初霁抓着君雪衣的衣服没说话。
临薰也愣了一下。
魔主将初霁护在身後,对临薰说:“结果都一样。”
从这人开始自爆起就锁定了初霁。
这人要他的孩子陪葬,他不可能让对方有任何活下去的转机。
朗月大笑了两声,瞧着魔主,“你和初霁一样心狠。”
魔主冷眼看着,心狠对他而言是日常。
他被天地孕育出来时连名字都没有,没人问过他名字,他给自己自封魔主,便叫魔主,第一次有名字是临薰给他取的,当然,那个名字也只有临薰能叫。
除了临薰和他的崽子,谁都一样。
他看着此人的人身消散,在落地後成了一个日晷。
一个混满魔气的日晷。
他心里一动,原来如此。
临薰看了眼日晷,她当年和魔主初见是在魔族的源河,传言那里孕育了无数的魔,而魔主就是在那里诞生。
她是去杀他的。
源河常年极夜,靠天上泄露的大片青光视物。
魔主长得非常俊,和她想象中的样子完全不一样,两人打了两架没分出胜负,对方给她抓了一条鱼。
她和魔主坐在火边,渐渐笑了起来。
因为此地没有时间,她就用河里的一块玉石做了一个日晷,用她的剑辉来让日晷显示时间。
她在源和和魔主待了两年。
两人打架,抓鱼,追光,一起做了很多很多。
这人实在长得太好了,那晚对方落到水里,从水中出来时她没忍住就亲了上去。
後面就得到了一个道侣。
两年间,日晷吸收她的剑辉剑意不在少数,她後来才知道,她当时用的玉石其实是魔主的伴生石。

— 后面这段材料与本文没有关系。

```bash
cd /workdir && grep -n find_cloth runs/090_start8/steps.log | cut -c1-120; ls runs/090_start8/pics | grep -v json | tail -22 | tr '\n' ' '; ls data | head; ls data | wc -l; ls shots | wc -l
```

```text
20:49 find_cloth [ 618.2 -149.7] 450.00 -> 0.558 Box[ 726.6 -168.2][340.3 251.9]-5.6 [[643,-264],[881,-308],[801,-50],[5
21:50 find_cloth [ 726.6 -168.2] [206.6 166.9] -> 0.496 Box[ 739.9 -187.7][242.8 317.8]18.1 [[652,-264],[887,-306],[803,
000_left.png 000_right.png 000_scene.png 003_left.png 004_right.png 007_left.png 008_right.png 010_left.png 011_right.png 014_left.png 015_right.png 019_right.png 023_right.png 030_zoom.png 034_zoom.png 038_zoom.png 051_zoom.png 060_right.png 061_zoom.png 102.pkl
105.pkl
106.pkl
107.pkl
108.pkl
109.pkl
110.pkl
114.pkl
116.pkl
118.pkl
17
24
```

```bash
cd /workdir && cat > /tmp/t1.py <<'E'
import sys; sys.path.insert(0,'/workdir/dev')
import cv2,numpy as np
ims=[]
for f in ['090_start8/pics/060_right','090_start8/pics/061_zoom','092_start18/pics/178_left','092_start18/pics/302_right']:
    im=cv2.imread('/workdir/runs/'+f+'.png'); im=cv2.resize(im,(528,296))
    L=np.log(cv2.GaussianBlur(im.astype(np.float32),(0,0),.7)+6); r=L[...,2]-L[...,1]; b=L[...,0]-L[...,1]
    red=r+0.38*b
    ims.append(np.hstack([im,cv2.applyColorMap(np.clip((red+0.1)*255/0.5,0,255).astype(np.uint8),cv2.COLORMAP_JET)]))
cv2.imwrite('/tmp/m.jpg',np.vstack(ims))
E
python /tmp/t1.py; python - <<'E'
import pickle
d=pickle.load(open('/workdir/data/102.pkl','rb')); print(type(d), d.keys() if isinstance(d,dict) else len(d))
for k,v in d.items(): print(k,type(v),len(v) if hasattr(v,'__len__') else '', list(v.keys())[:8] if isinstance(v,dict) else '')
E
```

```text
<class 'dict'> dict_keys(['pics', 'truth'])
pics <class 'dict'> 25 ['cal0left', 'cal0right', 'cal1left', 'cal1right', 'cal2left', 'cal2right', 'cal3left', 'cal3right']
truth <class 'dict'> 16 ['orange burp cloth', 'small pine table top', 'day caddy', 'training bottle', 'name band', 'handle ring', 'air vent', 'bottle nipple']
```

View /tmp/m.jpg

得知这件事,对方将剩下的玉石磨成了玉坠,玉坠和日晷一起带在身上温养,打算留给他们的孩子。
直到初霁出生,玉坠被初霁戴上。
日晷却在初霁出生时划伤了初霁,染了初霁的血,本该砸了,但日晷是两人定情的信物,便只是就将日晷放入了仓库。
魔主现在後悔了,当初他就该将日晷毁了。
他挥手,大殿瞬间出现几十个魔卫,将清风派的人全部拿下。
随後回头望向初霁。
“霁儿。”
临薰脸色也不好,她轻轻抚摸初霁的脸,“怎麽样了。”
初霁缩在君雪衣怀里半晌说不出话,他头晕得什麽都看不清。
一阵阵天旋地转後,他抓着君雪衣的衣服道:“我好像要走了。”
君雪衣第一反应是反驳,死死压住心慌,“不可能。”
他和初霁共命。
要死也是两人一起死。
初霁勉强站直身体,“不是死,是朗月知道命数。。。。。。。”
话音未落,初霁瞬间变回了魔的样子失去神智掉了下去。
君雪衣极快将人捞过来抱着。
小心翼翼抱着,他努力压抑着颤抖的手去检查初霁的身体。
没发现任何问题。
魔主和临薰捞了个空。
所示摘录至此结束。